The question implied in the title, though, is whether our faith is more about arriving or journeying on. There are some who seem to think that being saved, accepting Christ into your heart is a matter of ultimate arrival. But if we consider the brought scope of scripture, it seems to me that accepting God's grace and love in Jesus Christ is just the beginning of the grand journey of faith.

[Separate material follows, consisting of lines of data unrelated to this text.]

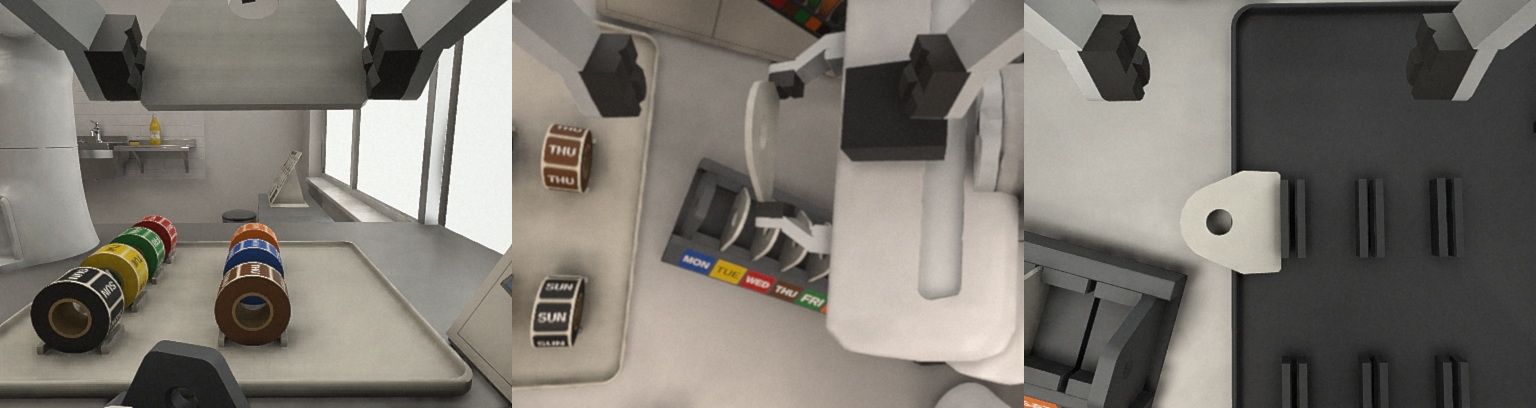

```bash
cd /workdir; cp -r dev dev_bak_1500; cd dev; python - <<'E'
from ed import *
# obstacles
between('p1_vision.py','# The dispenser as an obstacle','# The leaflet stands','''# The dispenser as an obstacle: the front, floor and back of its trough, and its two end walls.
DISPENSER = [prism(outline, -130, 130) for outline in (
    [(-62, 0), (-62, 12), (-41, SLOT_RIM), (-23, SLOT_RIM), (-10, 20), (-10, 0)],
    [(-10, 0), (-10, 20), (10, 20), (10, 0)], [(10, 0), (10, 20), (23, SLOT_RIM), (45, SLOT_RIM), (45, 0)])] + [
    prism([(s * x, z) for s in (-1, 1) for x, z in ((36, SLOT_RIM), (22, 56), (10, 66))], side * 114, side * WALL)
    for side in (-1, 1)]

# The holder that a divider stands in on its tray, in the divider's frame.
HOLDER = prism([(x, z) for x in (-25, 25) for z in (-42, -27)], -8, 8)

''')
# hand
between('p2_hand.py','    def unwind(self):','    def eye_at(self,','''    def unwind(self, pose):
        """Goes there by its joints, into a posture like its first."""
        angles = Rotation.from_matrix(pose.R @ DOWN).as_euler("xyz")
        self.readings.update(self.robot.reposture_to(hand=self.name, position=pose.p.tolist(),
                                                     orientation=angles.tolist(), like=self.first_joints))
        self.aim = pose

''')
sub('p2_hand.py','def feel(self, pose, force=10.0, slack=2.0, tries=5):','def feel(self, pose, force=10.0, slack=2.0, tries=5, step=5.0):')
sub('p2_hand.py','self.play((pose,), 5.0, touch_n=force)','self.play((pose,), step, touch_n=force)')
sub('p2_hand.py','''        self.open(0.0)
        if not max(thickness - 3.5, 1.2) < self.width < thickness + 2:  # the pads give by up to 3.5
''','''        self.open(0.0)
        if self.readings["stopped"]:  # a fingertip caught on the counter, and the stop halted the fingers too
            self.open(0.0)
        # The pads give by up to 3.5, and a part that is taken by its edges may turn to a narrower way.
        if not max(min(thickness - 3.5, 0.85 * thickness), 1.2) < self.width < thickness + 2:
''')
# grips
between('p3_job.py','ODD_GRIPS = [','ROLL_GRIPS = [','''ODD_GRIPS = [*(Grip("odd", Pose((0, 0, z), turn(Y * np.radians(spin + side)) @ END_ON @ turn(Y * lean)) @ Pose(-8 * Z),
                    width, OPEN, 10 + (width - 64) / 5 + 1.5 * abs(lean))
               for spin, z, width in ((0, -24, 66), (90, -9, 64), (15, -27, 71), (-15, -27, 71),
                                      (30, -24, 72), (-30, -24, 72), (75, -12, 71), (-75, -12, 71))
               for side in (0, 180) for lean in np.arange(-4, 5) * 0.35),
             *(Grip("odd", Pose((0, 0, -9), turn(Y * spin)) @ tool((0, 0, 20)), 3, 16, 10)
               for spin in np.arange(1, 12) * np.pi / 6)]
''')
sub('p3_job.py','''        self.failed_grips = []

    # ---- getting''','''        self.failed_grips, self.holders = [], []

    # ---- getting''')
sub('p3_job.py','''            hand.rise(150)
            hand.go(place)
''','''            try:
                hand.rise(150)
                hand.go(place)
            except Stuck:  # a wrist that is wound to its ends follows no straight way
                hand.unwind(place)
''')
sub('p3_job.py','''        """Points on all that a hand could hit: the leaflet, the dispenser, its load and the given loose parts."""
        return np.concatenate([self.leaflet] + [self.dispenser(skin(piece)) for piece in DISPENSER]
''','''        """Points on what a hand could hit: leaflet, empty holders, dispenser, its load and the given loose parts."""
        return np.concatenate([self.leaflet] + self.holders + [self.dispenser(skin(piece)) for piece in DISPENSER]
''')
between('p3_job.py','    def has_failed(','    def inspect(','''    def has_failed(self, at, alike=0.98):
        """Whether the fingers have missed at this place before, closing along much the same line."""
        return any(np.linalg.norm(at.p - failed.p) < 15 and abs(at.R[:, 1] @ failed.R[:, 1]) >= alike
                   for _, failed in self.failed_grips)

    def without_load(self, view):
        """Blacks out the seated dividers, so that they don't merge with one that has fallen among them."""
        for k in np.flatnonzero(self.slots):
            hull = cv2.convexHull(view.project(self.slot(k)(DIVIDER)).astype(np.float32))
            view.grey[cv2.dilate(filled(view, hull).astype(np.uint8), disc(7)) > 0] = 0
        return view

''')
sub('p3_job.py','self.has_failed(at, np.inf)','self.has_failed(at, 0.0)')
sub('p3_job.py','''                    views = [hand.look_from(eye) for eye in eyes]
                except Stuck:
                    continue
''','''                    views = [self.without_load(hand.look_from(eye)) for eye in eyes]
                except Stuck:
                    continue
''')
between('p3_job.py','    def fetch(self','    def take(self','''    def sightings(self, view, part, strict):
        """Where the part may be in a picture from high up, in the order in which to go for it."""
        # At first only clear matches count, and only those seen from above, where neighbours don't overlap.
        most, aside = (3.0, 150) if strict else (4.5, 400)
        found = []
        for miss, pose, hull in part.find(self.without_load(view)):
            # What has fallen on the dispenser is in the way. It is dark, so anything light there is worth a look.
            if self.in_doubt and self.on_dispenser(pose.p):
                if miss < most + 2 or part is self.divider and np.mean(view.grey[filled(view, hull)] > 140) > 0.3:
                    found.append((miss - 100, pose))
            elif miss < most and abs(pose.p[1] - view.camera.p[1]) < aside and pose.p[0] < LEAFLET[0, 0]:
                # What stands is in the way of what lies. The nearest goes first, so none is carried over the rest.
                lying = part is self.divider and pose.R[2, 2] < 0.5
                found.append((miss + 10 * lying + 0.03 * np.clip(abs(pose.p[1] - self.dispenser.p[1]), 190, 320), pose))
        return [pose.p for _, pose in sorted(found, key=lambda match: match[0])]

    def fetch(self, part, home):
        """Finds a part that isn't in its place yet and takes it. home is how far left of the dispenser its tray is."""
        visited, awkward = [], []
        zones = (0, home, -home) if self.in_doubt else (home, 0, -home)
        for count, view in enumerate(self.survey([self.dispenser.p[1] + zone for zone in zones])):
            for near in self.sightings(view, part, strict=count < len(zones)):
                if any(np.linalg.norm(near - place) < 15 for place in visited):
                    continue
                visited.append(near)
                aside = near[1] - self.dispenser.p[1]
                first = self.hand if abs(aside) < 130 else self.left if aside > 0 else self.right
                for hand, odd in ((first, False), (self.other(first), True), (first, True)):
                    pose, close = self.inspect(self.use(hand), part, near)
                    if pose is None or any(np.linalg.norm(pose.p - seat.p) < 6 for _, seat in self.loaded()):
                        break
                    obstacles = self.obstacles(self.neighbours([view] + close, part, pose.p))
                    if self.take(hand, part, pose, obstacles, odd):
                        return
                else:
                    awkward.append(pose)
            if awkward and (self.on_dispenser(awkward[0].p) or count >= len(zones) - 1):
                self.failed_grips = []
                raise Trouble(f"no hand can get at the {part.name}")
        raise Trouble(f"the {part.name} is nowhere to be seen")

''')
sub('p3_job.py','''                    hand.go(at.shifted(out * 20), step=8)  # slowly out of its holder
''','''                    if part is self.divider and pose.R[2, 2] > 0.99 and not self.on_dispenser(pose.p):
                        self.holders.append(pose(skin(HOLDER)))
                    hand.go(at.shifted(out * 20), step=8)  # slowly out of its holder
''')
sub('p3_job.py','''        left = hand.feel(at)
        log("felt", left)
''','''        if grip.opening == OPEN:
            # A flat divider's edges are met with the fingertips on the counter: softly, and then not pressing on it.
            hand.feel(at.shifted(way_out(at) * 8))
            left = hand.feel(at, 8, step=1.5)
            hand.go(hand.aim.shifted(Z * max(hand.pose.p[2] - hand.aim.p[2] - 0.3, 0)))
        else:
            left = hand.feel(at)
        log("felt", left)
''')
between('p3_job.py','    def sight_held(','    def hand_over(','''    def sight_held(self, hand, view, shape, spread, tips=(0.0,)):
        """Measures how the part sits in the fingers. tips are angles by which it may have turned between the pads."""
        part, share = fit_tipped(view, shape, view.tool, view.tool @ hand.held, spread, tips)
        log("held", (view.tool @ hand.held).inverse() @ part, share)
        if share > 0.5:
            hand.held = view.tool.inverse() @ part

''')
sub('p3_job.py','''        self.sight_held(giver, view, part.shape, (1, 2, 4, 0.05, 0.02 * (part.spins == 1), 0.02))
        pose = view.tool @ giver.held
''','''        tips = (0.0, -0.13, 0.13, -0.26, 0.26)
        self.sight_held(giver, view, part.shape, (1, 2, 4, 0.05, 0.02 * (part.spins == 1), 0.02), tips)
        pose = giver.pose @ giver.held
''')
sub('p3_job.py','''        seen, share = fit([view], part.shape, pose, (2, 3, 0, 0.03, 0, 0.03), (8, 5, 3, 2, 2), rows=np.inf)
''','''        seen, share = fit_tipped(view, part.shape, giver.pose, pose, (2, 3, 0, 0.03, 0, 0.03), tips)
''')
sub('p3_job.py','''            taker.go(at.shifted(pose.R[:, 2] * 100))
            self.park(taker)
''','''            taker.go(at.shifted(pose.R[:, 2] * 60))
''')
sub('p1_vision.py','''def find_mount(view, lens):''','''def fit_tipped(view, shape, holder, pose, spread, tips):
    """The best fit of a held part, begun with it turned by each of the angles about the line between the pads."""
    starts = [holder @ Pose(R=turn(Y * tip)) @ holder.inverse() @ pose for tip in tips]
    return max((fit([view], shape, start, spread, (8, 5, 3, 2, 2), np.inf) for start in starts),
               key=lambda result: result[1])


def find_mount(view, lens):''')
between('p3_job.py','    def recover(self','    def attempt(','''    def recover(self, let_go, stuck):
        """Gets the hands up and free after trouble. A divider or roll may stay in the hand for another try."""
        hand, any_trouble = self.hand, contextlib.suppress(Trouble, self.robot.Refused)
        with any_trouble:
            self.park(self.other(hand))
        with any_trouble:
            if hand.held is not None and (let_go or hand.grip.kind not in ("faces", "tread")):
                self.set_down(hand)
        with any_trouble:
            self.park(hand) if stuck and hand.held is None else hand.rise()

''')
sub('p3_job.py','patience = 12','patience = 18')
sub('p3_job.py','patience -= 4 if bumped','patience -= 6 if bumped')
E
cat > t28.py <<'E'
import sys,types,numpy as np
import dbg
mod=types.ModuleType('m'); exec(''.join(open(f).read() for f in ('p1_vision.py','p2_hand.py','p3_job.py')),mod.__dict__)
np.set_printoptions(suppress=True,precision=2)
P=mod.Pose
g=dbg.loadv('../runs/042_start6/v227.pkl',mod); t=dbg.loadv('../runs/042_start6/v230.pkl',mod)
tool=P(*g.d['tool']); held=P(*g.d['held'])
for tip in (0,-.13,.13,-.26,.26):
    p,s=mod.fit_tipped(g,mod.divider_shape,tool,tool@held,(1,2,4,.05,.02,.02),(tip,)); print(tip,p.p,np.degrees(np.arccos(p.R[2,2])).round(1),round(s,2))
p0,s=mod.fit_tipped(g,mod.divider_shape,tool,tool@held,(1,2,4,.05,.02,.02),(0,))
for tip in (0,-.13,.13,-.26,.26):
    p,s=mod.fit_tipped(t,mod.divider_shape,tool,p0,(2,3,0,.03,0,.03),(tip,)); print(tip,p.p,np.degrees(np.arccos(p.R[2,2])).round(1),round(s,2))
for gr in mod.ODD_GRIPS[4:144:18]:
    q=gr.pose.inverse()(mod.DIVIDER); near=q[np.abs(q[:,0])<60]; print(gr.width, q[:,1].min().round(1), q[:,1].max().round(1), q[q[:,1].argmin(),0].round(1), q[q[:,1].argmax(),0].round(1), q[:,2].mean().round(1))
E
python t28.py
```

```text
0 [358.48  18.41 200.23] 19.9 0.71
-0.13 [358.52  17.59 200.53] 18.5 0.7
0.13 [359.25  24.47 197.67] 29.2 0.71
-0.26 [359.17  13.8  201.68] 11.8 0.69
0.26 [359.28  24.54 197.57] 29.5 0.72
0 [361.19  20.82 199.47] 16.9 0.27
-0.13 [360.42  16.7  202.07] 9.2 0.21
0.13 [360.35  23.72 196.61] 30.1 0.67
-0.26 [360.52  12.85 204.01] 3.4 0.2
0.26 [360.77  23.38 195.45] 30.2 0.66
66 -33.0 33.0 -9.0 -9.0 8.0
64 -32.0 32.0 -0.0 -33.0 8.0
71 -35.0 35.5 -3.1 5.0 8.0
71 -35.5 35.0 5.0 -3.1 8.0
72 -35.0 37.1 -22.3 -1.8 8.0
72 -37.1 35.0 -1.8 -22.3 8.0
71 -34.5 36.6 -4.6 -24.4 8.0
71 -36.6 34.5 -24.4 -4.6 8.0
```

Of course, that can be a little scary, can't it? I mean, if there is not arrival are we just wandering aimlessly through life? To which I maintain that we aren't so much as wandering, if we have and can rely on Jesus as our constant traveling companion then, no, we are not just wandering but rather its more like we are engaged in a wonderfully fantastic road trip. With Jesus as our co-pilot and sometimes allowing him to take the wheel for us, we can enjoy the scenery, we can know that the stops and detours and forks taken are, if not always guided by him, then at least we won't find ourselves too far off course in the journey.

So where are you in your journey of faith? Have you arrived and you are just going to sit back and watch life pass you by? Or have you loaded up with the resources and companions for the journey ahead? Or are you at a rest stop waiting for just the right moment to get back into the flow of things? Or are you in some faith-based airport terminal waiting for just the right flight to get on board?

Wherever you are on your journey, I hope and pray that you will rely on the love of God that we can know most clearly through God's Son, Jesus Christ, as our ever ready road trip companion.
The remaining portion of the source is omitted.